Capitulo 2: Landing

Chegando na imigracao a fila ate que nao estava grande. Logo a nossa frente na fila um senhor com estatura de no maximo 1,50m e aparencia de duende falou conosco em uma lingua estranha(que acho que era hebraico pois vi que seu passaporte era israelense), respondi que so falava ingles e ele insistiu com a Claudia. A fila foi andando e chegando nossa vez, ja comecei a notar que os agentes estavam de mau humor, quem sabe talvez por ser tao cedo. Em um dos guiches vi o cara pedindo a carta da escola de uma brasileira que estava entrando com visto de estudante, a menina que nao aparentava ter mais que 20 anos nao entendeu nada e o cara comecou a ficar impaciente e de mais mau humor ainda. Pegou uma carta do agente vizinho, que estava no momento com outro estudante tambem, e falou bem grosso “isto aqui, eu quero ver cada o seu papel igual a esse”. A menina finalmente entendeu e so deu com os ombros, a fila foi andando e nao vi o desfecho da coisa toda, mas acho que ela conseguiu entrar. Fiquei entao torcendo para nao pegar esse agente que ja estava visivelmente aborrecido, mas nao eh que de uns 10 guiches fomos cair justamente no dele! O sotaque dele tambem nao ajudava, dava pra ver que era de algum lugar da India ou Paquistao, parecendo uma ironia estar trabalhando como agente de imigracao. Nao pediu para ver o dinheiro ou prova de fundos, apenas perguntou quanto traziamos e anotou. Como era de se esperar, pois ja estava irritado, foi bem seco e grosso e no final disse um “Welcome to Canada” quase inaldivel, sendo percebido somente por mim.

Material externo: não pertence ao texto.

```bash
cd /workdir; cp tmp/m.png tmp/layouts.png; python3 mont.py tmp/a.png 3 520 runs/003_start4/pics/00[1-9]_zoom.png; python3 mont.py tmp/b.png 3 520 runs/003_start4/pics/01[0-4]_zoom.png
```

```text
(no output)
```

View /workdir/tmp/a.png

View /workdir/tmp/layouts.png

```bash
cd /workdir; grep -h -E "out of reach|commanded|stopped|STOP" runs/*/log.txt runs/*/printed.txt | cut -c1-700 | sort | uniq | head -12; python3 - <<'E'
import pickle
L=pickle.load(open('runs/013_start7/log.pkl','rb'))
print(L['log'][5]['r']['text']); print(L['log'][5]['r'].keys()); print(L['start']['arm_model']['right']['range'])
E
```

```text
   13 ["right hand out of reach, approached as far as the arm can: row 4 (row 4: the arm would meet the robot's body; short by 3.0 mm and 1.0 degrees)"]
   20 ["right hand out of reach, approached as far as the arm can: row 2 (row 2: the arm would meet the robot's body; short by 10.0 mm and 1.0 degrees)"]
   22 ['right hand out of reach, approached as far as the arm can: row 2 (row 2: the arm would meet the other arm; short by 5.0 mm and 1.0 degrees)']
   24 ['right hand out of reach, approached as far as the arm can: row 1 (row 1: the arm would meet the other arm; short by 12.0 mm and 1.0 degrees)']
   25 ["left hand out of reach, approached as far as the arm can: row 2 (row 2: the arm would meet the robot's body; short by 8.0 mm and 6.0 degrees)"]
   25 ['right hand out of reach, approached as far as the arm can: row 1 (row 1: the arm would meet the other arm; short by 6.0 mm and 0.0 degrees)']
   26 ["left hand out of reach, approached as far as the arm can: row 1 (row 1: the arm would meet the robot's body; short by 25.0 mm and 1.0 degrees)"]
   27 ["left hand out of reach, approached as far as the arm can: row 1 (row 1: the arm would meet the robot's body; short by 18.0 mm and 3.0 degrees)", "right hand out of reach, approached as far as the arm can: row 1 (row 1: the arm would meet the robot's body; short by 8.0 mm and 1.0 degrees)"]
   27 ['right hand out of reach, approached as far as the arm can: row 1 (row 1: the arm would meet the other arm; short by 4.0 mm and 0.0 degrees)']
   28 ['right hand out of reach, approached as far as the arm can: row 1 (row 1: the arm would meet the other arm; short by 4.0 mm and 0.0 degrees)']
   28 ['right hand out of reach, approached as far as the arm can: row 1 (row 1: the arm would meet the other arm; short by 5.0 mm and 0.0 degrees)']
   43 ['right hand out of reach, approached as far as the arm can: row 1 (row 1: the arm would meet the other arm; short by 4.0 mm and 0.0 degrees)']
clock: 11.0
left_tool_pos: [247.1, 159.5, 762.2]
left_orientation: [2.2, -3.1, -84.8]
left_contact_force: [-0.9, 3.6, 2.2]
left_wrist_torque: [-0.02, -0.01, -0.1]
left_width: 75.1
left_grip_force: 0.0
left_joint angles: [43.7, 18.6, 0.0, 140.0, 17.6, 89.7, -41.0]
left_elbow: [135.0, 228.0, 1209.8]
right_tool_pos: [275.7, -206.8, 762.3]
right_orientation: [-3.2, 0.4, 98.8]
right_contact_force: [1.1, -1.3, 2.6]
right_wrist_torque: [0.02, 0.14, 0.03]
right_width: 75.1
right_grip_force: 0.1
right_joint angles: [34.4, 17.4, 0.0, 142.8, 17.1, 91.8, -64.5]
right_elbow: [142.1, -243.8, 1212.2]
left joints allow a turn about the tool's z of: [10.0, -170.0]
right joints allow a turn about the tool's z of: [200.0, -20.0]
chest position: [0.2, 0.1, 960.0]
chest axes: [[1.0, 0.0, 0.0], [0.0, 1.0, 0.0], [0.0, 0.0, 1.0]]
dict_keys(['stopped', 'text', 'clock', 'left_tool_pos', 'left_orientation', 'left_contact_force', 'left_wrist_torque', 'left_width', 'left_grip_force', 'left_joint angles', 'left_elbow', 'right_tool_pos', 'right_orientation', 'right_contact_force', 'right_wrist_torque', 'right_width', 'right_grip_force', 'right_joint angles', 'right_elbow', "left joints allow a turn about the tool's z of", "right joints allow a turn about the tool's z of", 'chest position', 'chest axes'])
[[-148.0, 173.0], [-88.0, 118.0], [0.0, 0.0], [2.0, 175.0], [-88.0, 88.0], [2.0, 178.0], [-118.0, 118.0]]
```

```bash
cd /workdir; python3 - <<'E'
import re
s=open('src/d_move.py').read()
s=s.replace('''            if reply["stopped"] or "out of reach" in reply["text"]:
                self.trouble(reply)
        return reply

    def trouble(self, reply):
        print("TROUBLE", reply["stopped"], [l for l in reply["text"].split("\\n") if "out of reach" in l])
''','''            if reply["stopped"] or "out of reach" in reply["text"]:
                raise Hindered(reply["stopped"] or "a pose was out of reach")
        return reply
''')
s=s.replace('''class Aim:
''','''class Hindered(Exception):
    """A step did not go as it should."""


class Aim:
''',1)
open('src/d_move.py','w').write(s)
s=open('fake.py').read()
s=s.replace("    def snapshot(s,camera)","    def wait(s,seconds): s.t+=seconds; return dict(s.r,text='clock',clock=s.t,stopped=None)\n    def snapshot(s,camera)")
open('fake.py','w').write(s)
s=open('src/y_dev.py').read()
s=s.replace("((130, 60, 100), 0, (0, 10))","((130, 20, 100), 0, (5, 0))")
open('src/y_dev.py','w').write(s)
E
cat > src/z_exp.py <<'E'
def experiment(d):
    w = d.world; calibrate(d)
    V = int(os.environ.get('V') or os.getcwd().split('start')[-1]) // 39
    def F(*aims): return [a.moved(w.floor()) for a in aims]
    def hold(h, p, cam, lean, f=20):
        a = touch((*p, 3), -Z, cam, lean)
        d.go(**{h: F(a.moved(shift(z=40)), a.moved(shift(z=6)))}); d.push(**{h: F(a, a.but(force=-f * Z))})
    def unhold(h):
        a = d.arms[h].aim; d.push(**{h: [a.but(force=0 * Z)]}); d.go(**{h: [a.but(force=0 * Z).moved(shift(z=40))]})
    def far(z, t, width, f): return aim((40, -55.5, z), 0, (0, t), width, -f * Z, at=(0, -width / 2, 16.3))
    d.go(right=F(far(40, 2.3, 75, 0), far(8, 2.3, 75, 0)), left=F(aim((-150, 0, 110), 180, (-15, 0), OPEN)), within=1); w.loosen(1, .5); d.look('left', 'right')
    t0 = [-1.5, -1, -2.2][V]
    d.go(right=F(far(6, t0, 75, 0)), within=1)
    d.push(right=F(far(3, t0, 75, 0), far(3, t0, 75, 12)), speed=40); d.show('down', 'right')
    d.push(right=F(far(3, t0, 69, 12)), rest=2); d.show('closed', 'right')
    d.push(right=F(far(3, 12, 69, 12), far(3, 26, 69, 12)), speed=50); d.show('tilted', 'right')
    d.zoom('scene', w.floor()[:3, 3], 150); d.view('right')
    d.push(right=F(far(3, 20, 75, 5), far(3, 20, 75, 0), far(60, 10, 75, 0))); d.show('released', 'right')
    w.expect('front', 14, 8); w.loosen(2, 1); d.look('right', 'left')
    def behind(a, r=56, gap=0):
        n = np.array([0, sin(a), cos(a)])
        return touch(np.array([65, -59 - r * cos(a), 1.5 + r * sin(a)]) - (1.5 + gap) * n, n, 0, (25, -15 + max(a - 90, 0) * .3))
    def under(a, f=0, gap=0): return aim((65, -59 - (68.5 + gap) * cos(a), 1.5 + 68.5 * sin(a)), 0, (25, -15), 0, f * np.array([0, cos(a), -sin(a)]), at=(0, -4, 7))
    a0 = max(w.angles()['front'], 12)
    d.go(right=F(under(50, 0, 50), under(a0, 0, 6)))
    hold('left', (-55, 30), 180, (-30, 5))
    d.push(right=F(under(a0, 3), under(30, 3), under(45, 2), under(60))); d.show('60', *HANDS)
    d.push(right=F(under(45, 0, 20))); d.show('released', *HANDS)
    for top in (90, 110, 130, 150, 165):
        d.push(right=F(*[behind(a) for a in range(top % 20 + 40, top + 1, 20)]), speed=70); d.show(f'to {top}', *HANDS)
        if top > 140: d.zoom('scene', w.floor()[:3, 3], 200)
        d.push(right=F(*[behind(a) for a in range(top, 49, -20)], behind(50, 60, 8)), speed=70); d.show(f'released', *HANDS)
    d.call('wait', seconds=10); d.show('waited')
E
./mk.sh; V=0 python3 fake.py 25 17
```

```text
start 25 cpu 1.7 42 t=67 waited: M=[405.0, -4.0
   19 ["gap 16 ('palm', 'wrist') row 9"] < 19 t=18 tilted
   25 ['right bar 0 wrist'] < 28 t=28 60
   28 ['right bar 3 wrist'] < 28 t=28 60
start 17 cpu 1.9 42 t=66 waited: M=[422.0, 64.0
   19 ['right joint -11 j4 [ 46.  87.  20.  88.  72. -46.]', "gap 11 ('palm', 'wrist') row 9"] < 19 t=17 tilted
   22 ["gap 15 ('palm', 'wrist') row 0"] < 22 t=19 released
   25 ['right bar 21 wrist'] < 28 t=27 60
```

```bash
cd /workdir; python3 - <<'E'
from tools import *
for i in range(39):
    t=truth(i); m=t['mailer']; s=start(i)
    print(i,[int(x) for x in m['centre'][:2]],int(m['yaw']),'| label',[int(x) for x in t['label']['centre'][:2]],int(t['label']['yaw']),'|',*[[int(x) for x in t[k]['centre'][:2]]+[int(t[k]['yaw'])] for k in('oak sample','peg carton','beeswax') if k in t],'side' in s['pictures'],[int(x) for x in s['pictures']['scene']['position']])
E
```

Saindo da imigracao, fomos pegar as malas, como ja foi dito por muitos, sem cartao de credito internacional ou moedas, nao tem como pegar os carrinhos no Aeroporto de Toronto. Detalhe que o Visa Travel Money nao funcionou para isso, entao tive que apelar pro cartao mesmo, $2 por carrinho, sendo que ao devolve-los a maquina retorna 25 cents. A unica outra opcao que vi sao uns carregadores que cobram, se nao estou enganado, $15 dolares nao sei se por um volume ou dois pois nao peguntei. Depois disso passamos novamente pela Customs, dessa vez a mulher conferiu o formulario que o primeiro funcionario preencheu de acordo com nossas respostas, fez mais algumas perguntas e depois pediu para ver a documentacao da Mei. Falou que nao poderiamos entrar no Canada com a racao trazida do Brazil e a jogou no lixo, depois disso emitiu um papel e me enviou ao caixa para pagar a taxa de entrada do animal. No caixa mais mau humor, quando entreguei uma nota de $100 para pagar os 30 e poucos dolares, ela perguntou se nao tinha dinheiro mais trocado e pedi desculpa respondendo que nao, ela fechou a cara e mandou um “whatever”.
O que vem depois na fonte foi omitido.